17 of 85 comments (clear)

  1. Perl Journal's future isn't in doubt. by strredwolf · · Score: 5, Informative

    It was bought by CMP, the same folks behind Sysadmin, so things are very much stable. http://www.tpj.com

    --

    --
    # Canmephians for a better Linux Kernel
    $Stalag99{"URL"}="http://stalag99.net";
    1. Re:Perl Journal's future isn't in doubt. by doodleboy · · Score: 2, Interesting

      Aren't these the same people who bought Byte and then almost immediately closed it down? Oh wait, there's a webpage now with about a hundredth the content the magazine used to have, so everything's just dandy! Jerry Pournelle notwithstanding, I really liked that mag - it was the only major publication that wasn't in the back pocket of the industry (can anyone say ziff-davis? I thought you could). I'm still pissed that these clowns took it over only to shitcan it.

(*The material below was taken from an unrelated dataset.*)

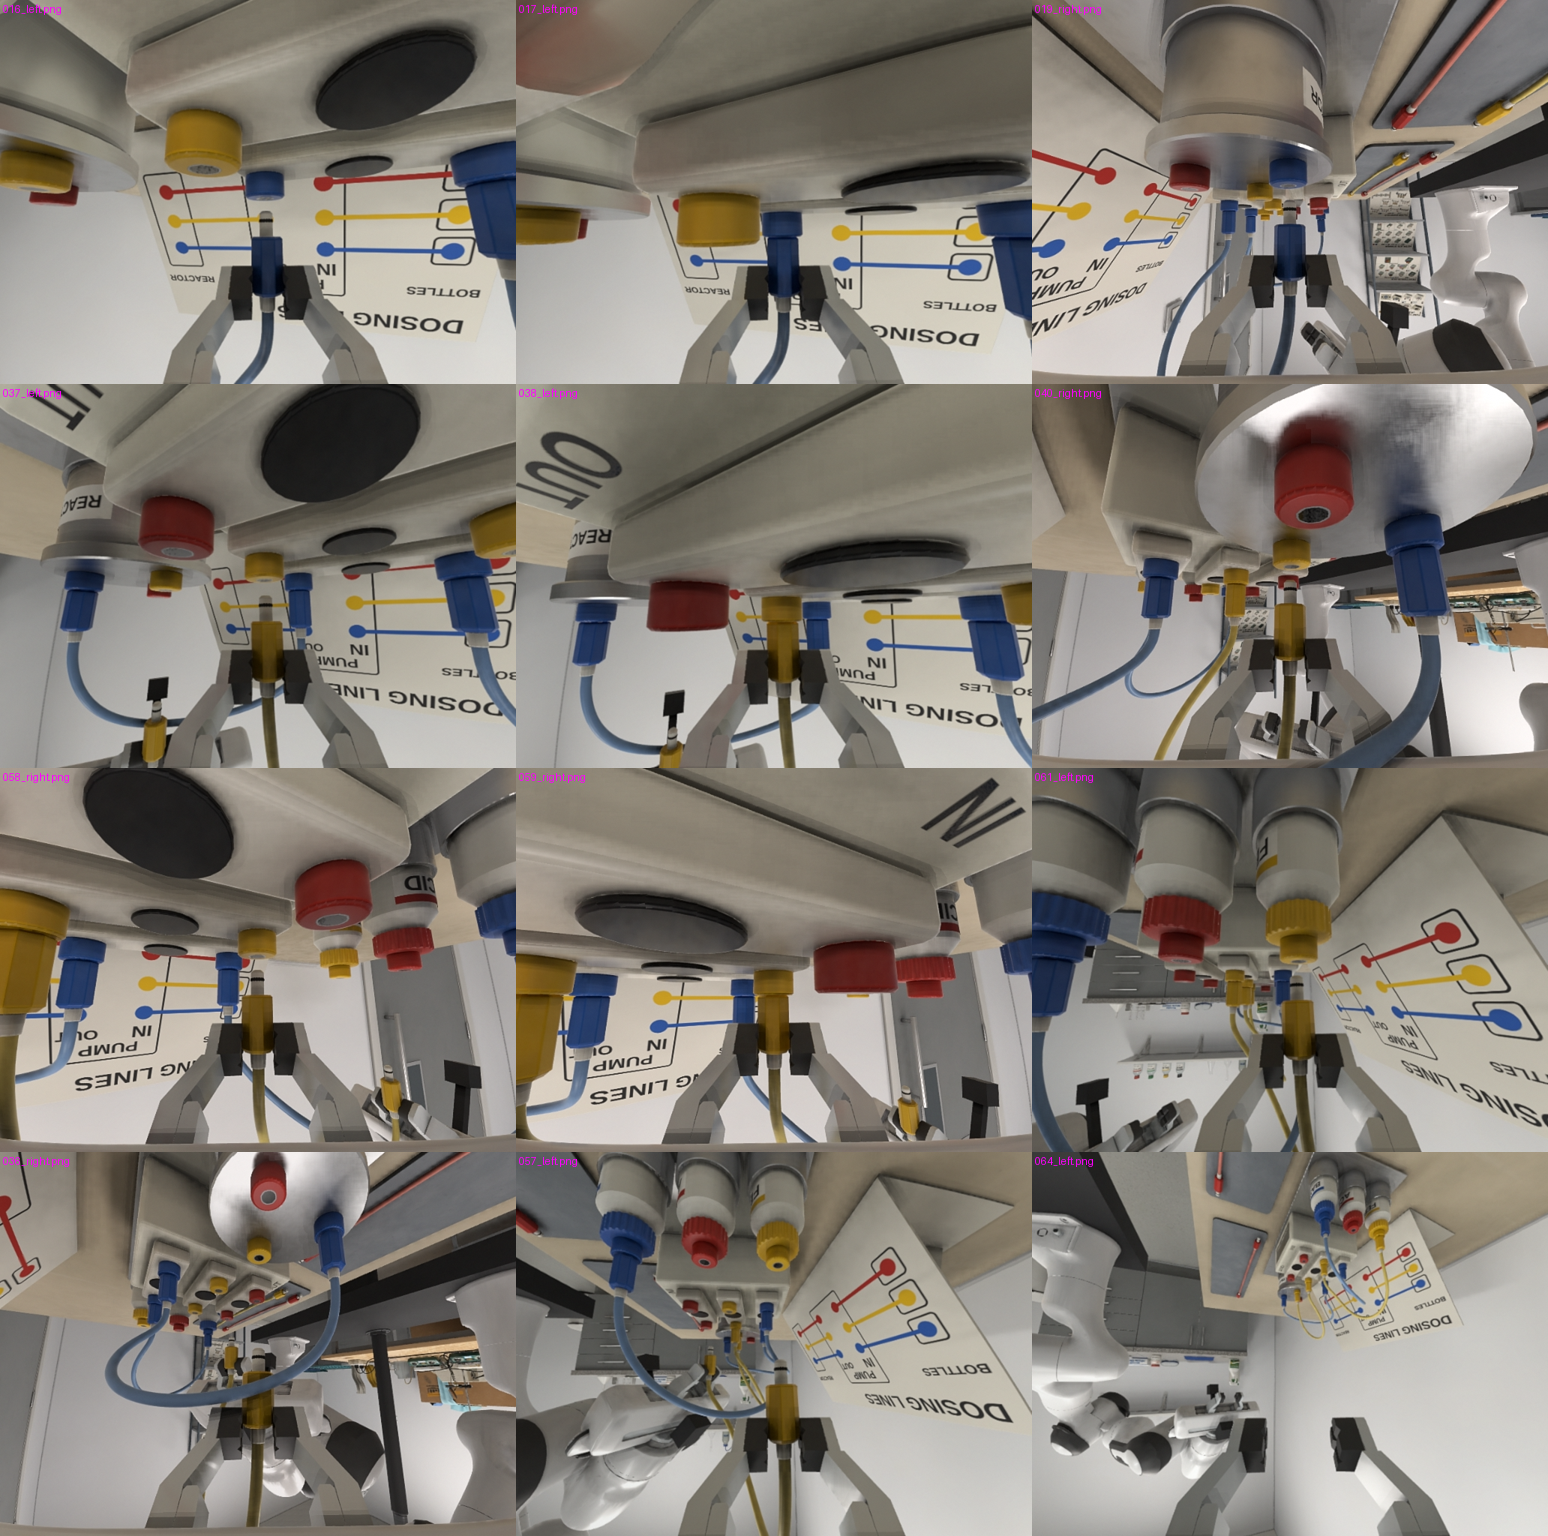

      Now, I know I'm not an mba or anything, but where's the sense in buying up a bunch of print magazines and then shutting them down? Is it some sort of a tax dodge to lose money, or what?

      As for the future of tpj: it'll come out a couple of times a year, with a couple of articles each time. Yippee...

  2. Re:very good news by ekrout · · Score: 2, Funny

    inteligent writing is hard to find in general, and so this is very welcome news.

    Yuo kan shore say that agian!

    --

    If you celebrate Xmas, befriend me (538
  3. Interesting contest... by quinto2000 · · Score: 2, Interesting

    Take note of the contest at the end: convert a base 36 number to base 10 in an interesting way (ie, short, clever, etc). Sounds like an interesting challenge.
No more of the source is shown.